In 1967, the author was declared dead and the reader reigned supreme. In his famous essay on the topic, Roland Barthes wrote that: ‘Like Bouvard and Pécuchet, those eternal copyists […] the writer can only imitate a gesture forever anterior, never original.’ This was also the age of xerography, when the authority of the bound printed page was usurped by the flagrancy of the photocopy – the very aesthetic of which seemed to demand the reader to scribble their input in the margin. The first automated plain paper copier was launched in 1959 and, within a decade, the machines, which could now produce one copy per second, had become indispensable to office culture.
‘Xerography’ was an ambitious exhibition about artistic uses of this technology, marking 75 years since the first photocopy was produced by the American inventor Chester Carlson in Astoria, New York. Bringing together more than 125 works by 39 international artists, this was firstsite’s largest exhibition to date and an impressive feat given that the subject matter often doesn’t lend itself to display. Photocopies, by their very nature, look insubstantial; so-called ‘copy art’ particularly so, since the cheap paper stock and smudgy, toner-saturated images have often been prized as visual indicators of the ease and instantaneity of the process.
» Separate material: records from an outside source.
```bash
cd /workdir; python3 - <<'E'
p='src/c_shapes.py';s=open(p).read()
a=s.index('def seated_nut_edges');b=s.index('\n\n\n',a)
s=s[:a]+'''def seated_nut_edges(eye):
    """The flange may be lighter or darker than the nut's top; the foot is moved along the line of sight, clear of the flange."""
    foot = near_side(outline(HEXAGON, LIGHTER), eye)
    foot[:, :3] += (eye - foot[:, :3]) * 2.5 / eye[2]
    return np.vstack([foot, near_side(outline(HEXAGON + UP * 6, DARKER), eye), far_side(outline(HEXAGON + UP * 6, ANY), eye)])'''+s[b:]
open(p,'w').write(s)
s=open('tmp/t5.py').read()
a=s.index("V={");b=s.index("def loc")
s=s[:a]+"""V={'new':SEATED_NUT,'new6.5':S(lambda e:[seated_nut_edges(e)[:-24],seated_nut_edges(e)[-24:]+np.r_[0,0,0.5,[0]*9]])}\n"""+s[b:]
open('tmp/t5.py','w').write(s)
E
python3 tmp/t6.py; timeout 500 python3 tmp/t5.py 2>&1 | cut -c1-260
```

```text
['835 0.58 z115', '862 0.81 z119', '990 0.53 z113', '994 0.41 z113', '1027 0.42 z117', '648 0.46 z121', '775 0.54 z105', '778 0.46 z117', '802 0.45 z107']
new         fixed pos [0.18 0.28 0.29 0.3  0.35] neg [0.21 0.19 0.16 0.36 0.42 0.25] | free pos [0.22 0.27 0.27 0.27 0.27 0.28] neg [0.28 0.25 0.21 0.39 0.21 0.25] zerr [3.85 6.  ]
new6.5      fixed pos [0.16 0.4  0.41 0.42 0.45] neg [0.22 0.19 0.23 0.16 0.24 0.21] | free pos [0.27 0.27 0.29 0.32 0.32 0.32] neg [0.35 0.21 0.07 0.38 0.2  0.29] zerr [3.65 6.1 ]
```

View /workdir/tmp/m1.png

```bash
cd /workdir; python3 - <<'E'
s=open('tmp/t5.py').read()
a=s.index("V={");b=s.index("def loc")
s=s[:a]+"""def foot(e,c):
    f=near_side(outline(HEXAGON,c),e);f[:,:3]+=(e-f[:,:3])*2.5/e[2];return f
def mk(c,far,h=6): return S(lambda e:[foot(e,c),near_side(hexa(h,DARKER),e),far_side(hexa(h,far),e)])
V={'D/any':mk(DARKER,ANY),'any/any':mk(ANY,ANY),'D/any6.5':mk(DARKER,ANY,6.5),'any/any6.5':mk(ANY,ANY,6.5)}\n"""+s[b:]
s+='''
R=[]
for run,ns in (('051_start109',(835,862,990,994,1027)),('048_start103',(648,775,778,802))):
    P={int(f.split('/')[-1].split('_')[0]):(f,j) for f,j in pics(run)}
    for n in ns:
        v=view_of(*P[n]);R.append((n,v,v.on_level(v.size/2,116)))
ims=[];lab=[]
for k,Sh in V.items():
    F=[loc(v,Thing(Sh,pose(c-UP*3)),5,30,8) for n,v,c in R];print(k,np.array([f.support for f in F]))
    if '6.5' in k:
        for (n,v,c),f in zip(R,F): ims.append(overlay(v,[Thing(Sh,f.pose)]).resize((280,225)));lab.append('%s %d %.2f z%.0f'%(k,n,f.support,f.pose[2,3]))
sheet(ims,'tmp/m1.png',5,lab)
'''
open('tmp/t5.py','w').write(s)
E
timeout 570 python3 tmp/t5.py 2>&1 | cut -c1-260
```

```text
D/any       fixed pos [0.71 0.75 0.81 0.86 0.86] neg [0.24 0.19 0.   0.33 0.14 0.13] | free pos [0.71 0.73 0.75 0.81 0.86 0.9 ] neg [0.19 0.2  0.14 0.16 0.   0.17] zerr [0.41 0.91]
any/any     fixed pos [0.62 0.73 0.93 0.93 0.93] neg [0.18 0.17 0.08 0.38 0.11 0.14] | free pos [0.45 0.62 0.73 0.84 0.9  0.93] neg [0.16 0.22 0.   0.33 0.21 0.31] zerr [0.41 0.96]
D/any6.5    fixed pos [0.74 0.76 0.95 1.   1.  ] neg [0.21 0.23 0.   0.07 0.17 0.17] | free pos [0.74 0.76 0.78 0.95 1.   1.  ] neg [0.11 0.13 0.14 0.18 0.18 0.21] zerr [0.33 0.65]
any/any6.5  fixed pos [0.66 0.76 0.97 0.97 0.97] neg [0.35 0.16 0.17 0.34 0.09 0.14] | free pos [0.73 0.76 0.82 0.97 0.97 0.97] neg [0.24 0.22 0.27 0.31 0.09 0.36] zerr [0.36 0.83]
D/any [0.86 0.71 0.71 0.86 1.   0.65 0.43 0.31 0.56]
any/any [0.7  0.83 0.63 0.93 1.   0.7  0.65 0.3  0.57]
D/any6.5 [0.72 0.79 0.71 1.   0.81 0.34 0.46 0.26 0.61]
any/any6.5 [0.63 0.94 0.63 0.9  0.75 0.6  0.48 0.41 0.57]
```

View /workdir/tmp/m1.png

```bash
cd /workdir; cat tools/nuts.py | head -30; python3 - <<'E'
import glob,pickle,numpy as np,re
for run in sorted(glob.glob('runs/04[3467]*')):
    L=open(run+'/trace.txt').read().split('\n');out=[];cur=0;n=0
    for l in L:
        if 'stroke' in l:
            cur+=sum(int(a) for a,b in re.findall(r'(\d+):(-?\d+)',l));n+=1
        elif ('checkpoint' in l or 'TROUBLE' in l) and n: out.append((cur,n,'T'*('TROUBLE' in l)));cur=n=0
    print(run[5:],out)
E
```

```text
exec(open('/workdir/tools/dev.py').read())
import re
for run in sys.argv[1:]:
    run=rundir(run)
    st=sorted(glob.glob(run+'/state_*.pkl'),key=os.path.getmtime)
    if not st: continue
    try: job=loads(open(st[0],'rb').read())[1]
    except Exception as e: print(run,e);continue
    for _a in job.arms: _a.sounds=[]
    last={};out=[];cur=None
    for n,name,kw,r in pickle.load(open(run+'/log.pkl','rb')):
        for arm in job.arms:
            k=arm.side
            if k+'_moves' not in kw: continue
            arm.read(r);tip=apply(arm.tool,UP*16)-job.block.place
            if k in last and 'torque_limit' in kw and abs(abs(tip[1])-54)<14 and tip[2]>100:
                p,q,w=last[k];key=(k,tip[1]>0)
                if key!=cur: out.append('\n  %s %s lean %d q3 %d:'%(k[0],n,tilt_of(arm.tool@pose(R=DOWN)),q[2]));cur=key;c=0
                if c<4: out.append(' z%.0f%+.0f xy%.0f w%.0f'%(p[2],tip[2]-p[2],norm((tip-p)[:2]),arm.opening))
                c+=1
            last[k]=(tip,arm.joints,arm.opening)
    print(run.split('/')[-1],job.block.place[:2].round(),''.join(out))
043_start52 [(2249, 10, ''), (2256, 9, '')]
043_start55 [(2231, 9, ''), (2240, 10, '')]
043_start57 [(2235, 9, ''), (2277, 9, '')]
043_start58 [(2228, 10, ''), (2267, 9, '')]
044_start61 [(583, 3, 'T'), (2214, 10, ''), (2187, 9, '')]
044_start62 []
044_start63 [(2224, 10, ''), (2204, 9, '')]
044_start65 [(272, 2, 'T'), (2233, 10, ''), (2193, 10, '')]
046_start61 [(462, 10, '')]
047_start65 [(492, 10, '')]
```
Mel Bochner’s use of the photocopier in 1966, for example, as curator Michelle Cotton dryly remarks in her catalogue essay, ‘was so ordinary that it could have passed for school administration’. But Cotton carefully sidestepped the dreaded litany of sheets of A4 by including a good variety of media and arranging works into thoughtful tableaux.
Take the opening: Josh Smith’s Untitled A4 Wallpaper (2013) created an engaging backdrop for the ten framed components of Matias Faldbakken’s Untitled (Screen Test) (2010), which features a xeroxed image of the first televised presidential debate, between John F. Kennedy and Richard Nixon in 1960. These duplicates of duplicitous men, which recalled the photocopier’s instrumental role in the 1971 ‘Pentagon Papers’ scandal that led to Nixon’s impeachment, are appropriately positioned alongside two of Jenny Holzer’s ‘Redaction’ paintings (from 2006 and 2007), in which US intelligence documents relating to Guantanamo Bay are silkscreened onto canvas. In this context, Gabriel Kuri’s Inverted Lightbox (2011), a beautifully tactile photocopier clad in tar roofing sheets, stands like a mausoleum to the death of a medium that paved the way for our post-WikiLeaks world.
The exhibition dramatized well the conflicting appeals of xerography. There were those in the 1960s enamoured by the speed at which they could produce original prints, such as Alighiero Boetti, whose hauntingly beautiful Nove Xerox AnneMarie (1969) sees him photocopy his face and hand, while signing the name of his wife for a machine that ‘can see but can’t hear’. Others were invested in the process, such as Ian Burn, whose Xerox Book #1 (1968) involved a blank sheet of paper being photocopied and then used to make the next copy, until a 100-page book was produced. Many capitalized on the copier as a cheap means of distribution, such as the band Destroy All Monsters who launched a fanzine in 1976. In the 1990s, Sarah Lucas used the photocopier to blow up tabloids in a mocking derision of their crass culture; and in the new millennium, xerography became deeply nostalgic, with Wolfgang Tillmans’s video Kopierer (2010) offering an homage to the texture of ‘interference and unevenness’.
Perhaps in an anxiety to keep the walls uncluttered, most of the interpretation in ‘Xerography’ was ciphered into a catalogue, which was printed on demand on photocopiers in the foyer. While the sounds of this production were a nice addition, it seems a pity that Cotton’s remarkably rich essay was not more freely available, especially given the topic. But then, as Marshall McLuhan encouraged in The Medium is the Massage (1967), you can always ‘custom-make your own book by simply Xeroxing […] instant steal!’